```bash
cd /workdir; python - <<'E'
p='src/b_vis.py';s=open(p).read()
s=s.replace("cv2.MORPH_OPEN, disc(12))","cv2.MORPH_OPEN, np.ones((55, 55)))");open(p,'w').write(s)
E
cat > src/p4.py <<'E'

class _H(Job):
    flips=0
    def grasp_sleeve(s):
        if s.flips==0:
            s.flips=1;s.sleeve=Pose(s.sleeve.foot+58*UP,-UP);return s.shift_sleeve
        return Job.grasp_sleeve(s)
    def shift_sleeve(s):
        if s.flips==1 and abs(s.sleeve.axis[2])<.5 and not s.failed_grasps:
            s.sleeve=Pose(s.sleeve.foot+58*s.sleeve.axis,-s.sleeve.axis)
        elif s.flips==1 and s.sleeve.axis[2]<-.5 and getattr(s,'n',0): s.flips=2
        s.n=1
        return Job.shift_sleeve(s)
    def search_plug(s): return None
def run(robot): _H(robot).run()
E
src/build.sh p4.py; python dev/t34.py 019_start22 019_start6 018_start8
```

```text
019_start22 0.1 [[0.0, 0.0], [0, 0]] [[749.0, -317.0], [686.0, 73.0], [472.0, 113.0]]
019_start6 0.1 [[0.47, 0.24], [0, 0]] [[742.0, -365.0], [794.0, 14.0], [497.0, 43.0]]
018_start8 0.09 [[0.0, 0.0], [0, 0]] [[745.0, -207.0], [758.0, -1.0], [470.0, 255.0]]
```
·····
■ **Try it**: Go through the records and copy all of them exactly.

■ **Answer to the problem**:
```bash
cd /workdir; python - <<'E'
p='src/b_vis.py';s=open(p).read()
s=s.replace("cv2.MORPH_OPEN, disc(12))","cv2.MORPH_OPEN, np.ones((55, 55)))");open(p,'w').write(s)
E
cat > src/p4.py <<'E'

class _H(Job):
    flips=0
    def grasp_sleeve(s):
        if s.flips==0:
            s.flips=1;s.sleeve=Pose(s.sleeve.foot+58*UP,-UP);return s.shift_sleeve
        return Job.grasp_sleeve(s)
    def shift_sleeve(s):
        if s.flips==1 and abs(s.sleeve.axis[2])<.5 and not s.failed_grasps:
            s.sleeve=Pose(s.sleeve.foot+58*s.sleeve.axis,-s.sleeve.axis)
        elif s.flips==1 and s.sleeve.axis[2]<-.5 and getattr(s,'n',0): s.flips=2
        s.n=1
        return Job.shift_sleeve(s)
    def search_plug(s): return None
def run(robot): _H(robot).run()
E
src/build.sh p4.py; python dev/t34.py 019_start22 019_start6 018_start8
```

```text
019_start22 0.1 [[0.0, 0.0], [0, 0]] [[749.0, -317.0], [686.0, 73.0], [472.0, 113.0]]
019_start6 0.1 [[0.47, 0.24], [0, 0]] [[742.0, -365.0], [794.0, 14.0], [497.0, 43.0]]
018_start8 0.09 [[0.0, 0.0], [0, 0]] [[745.0, -207.0], [758.0, -1.0], [470.0, 255.0]]
```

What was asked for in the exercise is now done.